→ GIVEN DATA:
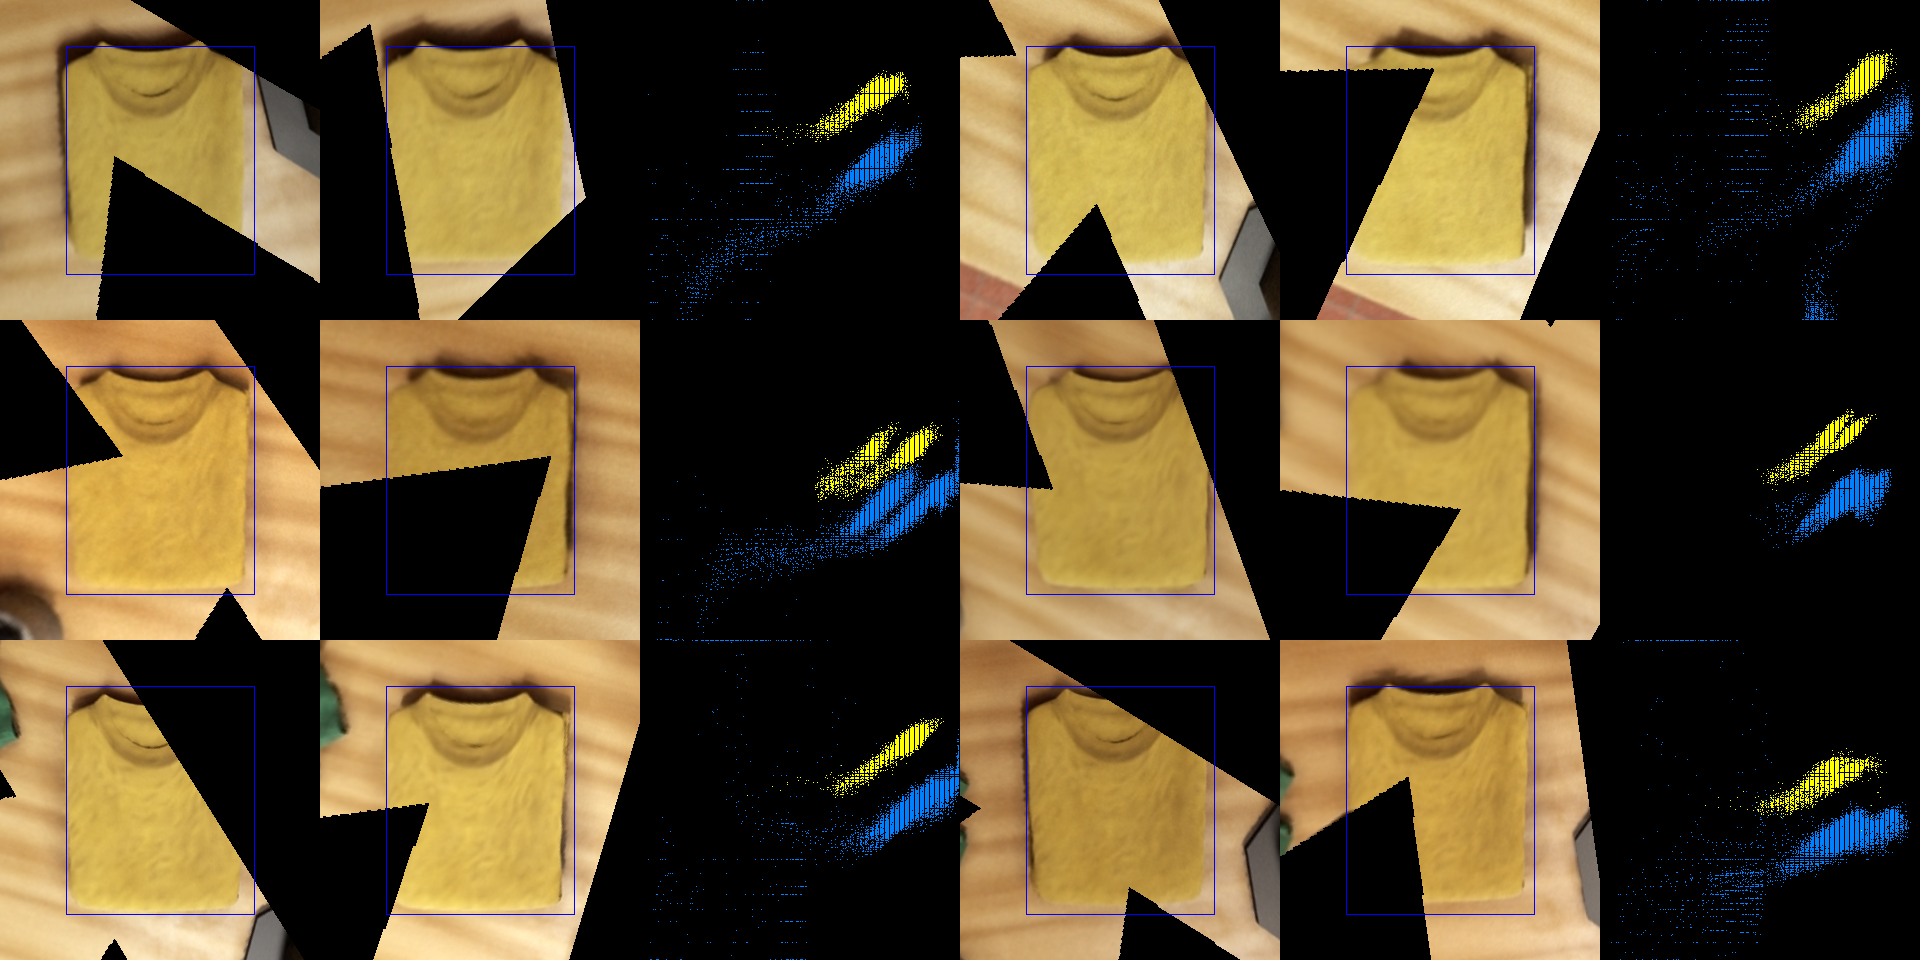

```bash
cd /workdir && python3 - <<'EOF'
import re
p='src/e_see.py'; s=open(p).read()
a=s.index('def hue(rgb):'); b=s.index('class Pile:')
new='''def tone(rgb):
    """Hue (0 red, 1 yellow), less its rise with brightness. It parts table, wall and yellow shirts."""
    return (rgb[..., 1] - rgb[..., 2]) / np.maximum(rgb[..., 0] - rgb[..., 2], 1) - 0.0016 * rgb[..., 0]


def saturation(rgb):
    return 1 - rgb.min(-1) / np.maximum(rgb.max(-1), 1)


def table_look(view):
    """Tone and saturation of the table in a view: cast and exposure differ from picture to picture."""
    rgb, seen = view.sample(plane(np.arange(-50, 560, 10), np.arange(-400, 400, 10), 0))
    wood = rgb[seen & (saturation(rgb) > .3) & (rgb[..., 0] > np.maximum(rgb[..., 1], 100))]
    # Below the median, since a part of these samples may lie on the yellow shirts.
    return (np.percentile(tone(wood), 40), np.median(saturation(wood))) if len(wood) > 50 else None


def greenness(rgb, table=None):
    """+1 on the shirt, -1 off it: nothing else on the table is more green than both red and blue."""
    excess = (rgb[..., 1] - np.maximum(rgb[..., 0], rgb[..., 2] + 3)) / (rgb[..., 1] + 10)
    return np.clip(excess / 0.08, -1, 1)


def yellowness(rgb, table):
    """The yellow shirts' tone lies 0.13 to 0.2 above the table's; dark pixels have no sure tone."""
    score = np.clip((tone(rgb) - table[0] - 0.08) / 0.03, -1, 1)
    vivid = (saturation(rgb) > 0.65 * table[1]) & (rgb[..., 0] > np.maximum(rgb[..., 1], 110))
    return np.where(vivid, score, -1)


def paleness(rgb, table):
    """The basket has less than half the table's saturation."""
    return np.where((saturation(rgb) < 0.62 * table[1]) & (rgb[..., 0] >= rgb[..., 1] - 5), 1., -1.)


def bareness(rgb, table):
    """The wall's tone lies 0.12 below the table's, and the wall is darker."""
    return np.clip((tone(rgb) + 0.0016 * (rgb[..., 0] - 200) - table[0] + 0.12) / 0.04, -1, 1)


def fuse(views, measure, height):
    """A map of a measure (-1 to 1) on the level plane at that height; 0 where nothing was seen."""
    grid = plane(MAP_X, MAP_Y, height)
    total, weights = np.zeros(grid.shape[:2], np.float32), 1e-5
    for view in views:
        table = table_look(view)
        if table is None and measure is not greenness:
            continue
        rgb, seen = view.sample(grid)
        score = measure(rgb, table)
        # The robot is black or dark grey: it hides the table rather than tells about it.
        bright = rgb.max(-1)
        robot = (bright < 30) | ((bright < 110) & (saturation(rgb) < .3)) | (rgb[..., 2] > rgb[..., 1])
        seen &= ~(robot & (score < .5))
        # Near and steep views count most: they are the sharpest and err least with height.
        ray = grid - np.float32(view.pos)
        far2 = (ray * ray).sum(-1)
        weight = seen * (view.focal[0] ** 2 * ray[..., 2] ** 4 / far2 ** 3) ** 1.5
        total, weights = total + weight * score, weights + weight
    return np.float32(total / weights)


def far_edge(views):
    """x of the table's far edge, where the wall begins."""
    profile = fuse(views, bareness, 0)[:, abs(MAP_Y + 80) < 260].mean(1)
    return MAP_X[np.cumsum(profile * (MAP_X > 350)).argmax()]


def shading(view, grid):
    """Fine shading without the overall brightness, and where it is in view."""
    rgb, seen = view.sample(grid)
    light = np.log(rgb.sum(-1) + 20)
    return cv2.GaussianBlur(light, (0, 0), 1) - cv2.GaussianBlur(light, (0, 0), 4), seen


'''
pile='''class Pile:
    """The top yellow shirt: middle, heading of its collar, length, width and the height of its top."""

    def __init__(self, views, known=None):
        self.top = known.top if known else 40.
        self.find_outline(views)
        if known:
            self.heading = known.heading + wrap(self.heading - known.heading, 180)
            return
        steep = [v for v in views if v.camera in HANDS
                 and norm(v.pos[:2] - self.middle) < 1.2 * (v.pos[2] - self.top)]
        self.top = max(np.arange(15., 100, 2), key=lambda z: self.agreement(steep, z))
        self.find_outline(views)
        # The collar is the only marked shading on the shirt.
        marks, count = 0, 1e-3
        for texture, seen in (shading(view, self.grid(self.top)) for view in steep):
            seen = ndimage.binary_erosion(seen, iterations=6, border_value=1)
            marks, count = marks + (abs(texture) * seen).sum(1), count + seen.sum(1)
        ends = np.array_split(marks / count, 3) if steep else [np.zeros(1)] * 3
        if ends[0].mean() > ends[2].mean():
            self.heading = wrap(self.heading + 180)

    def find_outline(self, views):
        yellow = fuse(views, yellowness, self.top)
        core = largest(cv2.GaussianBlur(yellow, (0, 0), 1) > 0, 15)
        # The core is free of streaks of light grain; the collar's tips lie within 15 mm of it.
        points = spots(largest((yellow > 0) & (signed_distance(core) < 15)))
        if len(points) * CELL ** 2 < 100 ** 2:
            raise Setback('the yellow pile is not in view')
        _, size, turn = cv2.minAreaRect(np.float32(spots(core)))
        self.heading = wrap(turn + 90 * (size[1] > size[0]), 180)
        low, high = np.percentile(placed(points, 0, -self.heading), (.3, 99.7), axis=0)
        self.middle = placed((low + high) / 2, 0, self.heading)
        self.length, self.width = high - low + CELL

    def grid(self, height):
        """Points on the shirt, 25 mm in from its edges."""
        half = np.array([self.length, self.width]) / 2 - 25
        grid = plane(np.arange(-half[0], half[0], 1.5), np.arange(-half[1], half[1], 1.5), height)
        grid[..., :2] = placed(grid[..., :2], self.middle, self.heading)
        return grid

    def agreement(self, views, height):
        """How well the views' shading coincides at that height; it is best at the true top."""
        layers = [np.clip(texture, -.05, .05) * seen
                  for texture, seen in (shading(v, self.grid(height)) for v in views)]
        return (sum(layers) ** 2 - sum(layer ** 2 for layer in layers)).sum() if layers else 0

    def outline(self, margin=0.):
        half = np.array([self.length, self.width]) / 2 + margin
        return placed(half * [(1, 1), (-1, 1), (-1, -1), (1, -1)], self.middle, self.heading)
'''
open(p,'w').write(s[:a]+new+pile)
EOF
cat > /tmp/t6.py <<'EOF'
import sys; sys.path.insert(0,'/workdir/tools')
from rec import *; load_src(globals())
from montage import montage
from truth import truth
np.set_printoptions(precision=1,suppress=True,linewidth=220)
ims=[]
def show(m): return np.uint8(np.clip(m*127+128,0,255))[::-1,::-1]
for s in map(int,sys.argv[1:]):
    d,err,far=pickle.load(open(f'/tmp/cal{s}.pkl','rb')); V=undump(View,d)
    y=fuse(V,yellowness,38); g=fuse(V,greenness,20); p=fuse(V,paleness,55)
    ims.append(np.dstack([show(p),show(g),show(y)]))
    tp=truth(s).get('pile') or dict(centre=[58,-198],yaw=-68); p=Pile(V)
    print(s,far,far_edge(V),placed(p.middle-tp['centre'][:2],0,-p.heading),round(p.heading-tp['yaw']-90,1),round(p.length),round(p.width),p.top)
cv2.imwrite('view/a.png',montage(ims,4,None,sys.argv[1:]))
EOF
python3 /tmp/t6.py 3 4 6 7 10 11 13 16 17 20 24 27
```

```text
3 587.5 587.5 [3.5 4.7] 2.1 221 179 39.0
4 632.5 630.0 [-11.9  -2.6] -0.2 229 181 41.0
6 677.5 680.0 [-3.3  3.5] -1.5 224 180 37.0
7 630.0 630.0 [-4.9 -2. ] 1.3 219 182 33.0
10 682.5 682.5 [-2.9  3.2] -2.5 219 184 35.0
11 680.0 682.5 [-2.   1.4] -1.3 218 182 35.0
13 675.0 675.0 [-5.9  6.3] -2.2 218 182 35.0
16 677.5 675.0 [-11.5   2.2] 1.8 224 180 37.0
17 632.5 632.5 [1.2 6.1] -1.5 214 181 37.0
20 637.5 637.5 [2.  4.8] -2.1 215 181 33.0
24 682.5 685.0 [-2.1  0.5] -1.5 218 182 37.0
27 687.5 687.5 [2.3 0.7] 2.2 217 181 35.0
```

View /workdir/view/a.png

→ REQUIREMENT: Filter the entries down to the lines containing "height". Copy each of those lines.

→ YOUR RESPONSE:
def fuse(views, measure, height):
    """A map of a measure (-1 to 1) on the level plane at that height; 0 where nothing was seen."""
    grid = plane(MAP_X, MAP_Y, height)
        # Near and steep views count most: they are the sharpest and err least with height.
    """The top yellow shirt: middle, heading of its collar, length, width and the height of its top."""
    def grid(self, height):
        grid = plane(np.arange(-half[0], half[0], 1.5), np.arange(-half[1], half[1], 1.5), height)
    def agreement(self, views, height):
        """How well the views' shading coincides at that height; it is best at the true top."""
                  for texture, seen in (shading(v, self.grid(height)) for v in views)]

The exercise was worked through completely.